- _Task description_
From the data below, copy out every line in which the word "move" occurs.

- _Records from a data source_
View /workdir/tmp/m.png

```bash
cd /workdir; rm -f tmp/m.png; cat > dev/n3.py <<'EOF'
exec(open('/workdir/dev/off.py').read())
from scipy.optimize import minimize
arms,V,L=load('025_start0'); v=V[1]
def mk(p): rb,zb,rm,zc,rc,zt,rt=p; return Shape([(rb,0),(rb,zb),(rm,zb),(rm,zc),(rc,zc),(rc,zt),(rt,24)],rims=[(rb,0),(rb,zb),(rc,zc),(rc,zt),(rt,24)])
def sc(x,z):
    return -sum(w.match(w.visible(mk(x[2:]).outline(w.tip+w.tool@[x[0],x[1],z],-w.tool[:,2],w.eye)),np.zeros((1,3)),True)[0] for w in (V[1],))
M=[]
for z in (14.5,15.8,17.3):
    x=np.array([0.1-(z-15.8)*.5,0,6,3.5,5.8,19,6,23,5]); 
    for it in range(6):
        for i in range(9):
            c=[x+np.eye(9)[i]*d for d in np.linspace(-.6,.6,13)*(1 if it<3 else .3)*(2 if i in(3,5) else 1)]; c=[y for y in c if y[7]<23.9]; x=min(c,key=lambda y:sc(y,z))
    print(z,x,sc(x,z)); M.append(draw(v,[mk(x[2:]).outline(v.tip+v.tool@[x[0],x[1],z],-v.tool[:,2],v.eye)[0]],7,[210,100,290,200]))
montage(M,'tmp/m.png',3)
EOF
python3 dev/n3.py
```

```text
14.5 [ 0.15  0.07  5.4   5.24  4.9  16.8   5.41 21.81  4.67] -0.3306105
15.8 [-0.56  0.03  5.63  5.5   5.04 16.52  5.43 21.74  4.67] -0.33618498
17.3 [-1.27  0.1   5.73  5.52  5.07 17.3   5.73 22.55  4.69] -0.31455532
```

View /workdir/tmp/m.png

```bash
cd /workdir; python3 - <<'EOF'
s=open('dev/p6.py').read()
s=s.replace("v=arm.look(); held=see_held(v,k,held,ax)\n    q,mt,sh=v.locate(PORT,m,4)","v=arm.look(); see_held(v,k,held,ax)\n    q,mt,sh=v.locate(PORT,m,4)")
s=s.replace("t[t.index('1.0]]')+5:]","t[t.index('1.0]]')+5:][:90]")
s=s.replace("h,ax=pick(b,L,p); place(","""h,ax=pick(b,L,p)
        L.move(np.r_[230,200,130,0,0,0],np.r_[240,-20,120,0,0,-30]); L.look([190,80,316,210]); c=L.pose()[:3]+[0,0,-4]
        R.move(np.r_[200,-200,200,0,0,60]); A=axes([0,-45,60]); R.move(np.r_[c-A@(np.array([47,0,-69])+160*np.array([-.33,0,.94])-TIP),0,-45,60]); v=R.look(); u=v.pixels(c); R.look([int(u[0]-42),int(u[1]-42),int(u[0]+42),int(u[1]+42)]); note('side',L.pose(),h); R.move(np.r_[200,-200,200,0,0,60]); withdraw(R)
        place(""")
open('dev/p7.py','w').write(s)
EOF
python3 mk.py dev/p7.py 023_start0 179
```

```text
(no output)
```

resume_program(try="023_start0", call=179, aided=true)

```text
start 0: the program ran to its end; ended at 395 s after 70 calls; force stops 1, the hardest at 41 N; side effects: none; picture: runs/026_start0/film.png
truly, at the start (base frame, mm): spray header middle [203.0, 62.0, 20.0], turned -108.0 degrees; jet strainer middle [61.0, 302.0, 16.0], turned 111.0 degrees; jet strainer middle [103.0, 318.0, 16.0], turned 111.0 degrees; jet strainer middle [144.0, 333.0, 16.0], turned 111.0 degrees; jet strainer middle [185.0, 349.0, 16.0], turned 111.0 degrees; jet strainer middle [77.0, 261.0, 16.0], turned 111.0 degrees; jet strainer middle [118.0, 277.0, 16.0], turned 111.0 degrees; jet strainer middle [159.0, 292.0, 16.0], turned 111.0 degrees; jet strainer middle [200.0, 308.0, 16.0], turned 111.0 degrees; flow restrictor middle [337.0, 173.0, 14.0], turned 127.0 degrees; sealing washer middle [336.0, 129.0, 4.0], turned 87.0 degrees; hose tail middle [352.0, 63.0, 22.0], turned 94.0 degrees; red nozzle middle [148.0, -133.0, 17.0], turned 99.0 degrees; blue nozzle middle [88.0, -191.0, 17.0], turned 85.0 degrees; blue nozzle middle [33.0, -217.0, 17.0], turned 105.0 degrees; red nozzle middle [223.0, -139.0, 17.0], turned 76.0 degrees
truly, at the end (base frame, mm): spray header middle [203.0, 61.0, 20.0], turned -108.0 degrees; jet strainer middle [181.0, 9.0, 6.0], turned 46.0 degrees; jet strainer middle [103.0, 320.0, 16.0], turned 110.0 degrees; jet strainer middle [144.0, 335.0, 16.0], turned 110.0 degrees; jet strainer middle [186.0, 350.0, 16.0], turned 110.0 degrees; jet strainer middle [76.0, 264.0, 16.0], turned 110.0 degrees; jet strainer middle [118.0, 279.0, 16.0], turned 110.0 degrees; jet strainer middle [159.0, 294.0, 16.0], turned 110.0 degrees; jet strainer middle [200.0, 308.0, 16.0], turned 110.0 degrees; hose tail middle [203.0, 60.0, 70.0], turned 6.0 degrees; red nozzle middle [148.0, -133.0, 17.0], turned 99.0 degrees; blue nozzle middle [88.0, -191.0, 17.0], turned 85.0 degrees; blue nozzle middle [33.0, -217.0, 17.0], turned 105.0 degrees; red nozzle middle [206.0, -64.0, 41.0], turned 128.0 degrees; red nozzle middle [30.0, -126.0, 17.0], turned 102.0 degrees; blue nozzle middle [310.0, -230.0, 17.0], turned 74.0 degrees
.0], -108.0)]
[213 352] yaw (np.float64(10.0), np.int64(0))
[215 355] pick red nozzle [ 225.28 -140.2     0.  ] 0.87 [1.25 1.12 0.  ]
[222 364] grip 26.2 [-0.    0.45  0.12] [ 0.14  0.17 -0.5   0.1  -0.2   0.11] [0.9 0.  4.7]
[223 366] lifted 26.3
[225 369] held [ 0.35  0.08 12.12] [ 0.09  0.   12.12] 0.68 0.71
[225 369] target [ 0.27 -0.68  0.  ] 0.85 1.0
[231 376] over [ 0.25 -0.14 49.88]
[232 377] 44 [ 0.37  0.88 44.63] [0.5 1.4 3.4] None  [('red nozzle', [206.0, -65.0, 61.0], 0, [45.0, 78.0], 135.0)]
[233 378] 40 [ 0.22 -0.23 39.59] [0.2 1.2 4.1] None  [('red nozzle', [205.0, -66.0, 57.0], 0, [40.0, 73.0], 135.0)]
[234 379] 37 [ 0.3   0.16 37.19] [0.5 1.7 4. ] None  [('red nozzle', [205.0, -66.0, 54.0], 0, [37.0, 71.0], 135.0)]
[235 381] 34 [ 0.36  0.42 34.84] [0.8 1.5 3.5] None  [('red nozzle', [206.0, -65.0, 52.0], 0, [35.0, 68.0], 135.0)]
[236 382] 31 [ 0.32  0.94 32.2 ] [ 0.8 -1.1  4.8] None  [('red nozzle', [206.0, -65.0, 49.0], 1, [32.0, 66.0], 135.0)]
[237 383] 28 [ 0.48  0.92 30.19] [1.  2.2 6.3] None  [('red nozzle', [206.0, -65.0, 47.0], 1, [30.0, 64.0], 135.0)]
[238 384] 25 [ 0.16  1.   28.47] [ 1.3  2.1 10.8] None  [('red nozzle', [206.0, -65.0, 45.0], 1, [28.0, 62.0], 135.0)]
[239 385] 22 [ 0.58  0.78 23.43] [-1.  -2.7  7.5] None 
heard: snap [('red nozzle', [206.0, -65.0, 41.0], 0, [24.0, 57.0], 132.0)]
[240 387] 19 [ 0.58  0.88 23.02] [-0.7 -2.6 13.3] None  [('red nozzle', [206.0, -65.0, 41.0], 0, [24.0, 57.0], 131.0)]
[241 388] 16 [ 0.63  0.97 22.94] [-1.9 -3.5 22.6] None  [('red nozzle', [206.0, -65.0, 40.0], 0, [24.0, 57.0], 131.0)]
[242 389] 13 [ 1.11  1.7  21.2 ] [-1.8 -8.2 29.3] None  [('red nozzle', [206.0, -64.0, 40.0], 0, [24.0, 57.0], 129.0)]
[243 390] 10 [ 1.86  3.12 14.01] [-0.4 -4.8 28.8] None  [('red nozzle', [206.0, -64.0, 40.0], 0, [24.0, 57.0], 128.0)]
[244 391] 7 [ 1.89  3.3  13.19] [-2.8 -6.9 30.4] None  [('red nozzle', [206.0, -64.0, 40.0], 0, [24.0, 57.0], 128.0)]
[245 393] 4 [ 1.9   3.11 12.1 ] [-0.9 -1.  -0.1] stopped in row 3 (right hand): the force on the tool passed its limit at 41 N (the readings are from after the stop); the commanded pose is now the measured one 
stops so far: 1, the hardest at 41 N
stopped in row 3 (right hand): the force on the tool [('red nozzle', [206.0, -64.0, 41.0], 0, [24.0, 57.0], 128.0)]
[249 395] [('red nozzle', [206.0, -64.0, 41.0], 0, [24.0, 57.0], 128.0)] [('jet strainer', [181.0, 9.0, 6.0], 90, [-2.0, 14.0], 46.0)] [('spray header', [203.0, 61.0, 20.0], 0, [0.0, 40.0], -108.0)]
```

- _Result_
        L.move(np.r_[230,200,130,0,0,0],np.r_[240,-20,120,0,0,-30]); L.look([190,80,316,210]); c=L.pose()[:3]+[0,0,-4]
        R.move(np.r_[200,-200,200,0,0,60]); A=axes([0,-45,60]); R.move(np.r_[c-A@(np.array([47,0,-69])+160*np.array([-.33,0,.94])-TIP),0,-45,60]); v=R.look(); u=v.pixels(c); R.look([int(u[0]-42),int(u[1]-42),int(u[0]+42),int(u[1]+42)]); note('side',L.pose(),h); R.move(np.r_[200,-200,200,0,0,60]); withdraw(R)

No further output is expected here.